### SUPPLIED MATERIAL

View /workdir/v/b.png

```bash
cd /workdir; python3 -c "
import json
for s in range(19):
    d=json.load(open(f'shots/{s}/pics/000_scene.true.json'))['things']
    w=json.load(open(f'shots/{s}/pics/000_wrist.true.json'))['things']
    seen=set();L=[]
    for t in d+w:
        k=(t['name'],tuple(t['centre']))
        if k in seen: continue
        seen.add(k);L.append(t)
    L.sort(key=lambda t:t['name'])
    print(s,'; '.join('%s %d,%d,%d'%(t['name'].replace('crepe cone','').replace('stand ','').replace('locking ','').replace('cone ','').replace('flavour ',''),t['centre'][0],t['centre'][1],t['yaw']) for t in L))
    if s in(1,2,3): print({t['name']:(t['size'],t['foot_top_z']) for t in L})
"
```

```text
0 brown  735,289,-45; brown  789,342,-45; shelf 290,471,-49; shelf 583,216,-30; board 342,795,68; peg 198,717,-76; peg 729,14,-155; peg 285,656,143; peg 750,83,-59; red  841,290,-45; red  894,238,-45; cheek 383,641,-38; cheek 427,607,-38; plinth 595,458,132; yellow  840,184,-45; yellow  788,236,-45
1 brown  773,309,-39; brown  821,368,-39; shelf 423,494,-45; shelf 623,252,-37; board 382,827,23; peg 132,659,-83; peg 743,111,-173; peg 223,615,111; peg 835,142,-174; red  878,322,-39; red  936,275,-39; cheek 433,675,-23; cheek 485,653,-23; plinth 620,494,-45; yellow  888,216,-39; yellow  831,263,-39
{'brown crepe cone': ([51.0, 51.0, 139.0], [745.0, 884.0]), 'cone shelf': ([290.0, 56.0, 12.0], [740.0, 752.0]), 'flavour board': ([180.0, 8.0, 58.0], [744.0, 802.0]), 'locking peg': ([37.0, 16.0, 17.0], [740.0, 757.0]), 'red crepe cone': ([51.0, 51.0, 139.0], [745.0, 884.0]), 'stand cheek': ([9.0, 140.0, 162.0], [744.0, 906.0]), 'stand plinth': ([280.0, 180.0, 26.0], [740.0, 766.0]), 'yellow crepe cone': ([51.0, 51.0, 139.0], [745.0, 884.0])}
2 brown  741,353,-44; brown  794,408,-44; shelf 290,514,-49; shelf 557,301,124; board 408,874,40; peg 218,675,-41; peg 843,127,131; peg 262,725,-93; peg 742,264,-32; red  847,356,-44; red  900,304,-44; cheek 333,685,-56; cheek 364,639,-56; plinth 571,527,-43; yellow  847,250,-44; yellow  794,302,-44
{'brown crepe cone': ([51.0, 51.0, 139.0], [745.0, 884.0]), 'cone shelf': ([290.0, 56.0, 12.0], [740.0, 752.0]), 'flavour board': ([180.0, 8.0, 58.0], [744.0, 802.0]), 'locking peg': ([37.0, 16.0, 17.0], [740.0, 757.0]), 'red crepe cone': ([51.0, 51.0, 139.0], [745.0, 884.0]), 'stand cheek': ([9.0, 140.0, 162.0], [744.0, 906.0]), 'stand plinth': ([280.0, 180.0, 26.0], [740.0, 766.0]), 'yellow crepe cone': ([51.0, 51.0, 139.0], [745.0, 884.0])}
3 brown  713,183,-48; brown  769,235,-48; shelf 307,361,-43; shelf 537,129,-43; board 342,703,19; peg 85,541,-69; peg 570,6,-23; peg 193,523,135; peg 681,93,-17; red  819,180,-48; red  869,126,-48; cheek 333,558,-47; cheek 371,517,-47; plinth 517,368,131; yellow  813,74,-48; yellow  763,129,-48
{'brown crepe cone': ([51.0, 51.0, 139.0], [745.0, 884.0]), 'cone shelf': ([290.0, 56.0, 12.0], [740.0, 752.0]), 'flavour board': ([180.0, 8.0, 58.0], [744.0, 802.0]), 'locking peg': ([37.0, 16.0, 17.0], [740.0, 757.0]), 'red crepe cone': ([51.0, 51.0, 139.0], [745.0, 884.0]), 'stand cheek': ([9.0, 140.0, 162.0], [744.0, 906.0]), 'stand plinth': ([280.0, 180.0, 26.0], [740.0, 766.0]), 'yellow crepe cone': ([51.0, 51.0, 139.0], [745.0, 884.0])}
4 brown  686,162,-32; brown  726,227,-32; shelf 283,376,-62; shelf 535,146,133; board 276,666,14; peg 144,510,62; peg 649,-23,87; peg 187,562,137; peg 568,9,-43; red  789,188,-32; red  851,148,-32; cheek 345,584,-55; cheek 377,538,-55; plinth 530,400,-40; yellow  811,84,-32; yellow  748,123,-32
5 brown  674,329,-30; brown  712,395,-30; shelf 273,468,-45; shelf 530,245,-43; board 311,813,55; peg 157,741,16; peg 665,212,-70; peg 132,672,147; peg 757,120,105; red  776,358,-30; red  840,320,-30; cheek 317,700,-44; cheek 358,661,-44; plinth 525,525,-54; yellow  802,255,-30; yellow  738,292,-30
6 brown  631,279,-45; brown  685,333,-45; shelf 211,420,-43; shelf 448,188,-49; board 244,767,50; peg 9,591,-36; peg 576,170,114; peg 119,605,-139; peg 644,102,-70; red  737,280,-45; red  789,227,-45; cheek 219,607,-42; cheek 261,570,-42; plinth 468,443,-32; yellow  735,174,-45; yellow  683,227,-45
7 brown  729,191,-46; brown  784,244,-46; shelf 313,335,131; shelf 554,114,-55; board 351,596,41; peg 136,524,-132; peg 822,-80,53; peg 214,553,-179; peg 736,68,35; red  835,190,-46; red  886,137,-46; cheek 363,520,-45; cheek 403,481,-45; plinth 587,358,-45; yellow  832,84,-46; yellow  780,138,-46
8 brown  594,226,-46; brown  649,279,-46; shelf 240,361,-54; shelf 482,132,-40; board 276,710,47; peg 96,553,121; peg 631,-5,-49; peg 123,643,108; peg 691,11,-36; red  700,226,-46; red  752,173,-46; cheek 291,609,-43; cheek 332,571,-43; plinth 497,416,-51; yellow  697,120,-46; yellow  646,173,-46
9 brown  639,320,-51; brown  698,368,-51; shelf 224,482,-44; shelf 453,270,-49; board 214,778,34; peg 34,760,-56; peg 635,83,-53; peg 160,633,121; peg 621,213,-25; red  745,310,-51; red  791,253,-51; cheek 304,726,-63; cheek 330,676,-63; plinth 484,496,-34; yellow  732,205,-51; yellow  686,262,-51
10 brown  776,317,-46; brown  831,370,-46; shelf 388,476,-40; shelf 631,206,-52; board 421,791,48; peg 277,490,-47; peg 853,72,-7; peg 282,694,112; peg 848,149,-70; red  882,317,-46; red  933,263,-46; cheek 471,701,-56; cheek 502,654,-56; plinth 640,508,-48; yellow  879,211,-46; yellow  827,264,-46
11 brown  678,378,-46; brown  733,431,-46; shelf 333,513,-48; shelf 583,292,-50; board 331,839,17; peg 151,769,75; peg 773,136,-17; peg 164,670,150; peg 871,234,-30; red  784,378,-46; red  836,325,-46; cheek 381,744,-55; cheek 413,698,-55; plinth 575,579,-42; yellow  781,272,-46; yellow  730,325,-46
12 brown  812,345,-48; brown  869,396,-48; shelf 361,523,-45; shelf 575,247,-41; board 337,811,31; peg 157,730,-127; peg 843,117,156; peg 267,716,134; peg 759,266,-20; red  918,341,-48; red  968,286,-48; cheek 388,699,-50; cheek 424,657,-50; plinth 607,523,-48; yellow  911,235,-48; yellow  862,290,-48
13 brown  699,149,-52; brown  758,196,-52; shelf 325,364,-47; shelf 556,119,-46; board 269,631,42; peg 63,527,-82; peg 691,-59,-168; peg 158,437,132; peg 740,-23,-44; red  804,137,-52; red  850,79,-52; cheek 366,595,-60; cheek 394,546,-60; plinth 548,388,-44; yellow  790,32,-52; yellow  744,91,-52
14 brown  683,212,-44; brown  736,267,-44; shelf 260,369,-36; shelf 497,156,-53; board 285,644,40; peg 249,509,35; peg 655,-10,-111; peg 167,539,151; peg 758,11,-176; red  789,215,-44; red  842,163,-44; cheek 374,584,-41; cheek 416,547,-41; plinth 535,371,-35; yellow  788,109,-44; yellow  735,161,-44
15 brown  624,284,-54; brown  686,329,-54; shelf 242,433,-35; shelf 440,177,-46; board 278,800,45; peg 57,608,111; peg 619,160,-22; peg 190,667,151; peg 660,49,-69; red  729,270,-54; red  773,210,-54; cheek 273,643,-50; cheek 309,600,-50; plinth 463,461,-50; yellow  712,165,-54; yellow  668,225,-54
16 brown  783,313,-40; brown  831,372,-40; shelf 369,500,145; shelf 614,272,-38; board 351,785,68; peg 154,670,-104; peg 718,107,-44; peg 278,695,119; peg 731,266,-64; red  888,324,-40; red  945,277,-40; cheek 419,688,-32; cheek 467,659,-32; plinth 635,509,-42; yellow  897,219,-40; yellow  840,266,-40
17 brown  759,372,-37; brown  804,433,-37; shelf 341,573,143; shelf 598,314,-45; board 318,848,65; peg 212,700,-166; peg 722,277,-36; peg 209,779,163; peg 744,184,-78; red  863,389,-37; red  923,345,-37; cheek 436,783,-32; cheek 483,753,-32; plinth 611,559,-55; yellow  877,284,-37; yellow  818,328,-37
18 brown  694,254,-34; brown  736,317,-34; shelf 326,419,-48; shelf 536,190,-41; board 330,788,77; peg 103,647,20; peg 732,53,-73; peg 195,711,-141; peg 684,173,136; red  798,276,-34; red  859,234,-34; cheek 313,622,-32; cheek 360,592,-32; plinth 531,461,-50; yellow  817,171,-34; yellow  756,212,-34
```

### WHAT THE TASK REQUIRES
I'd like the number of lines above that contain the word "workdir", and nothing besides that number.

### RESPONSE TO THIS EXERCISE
2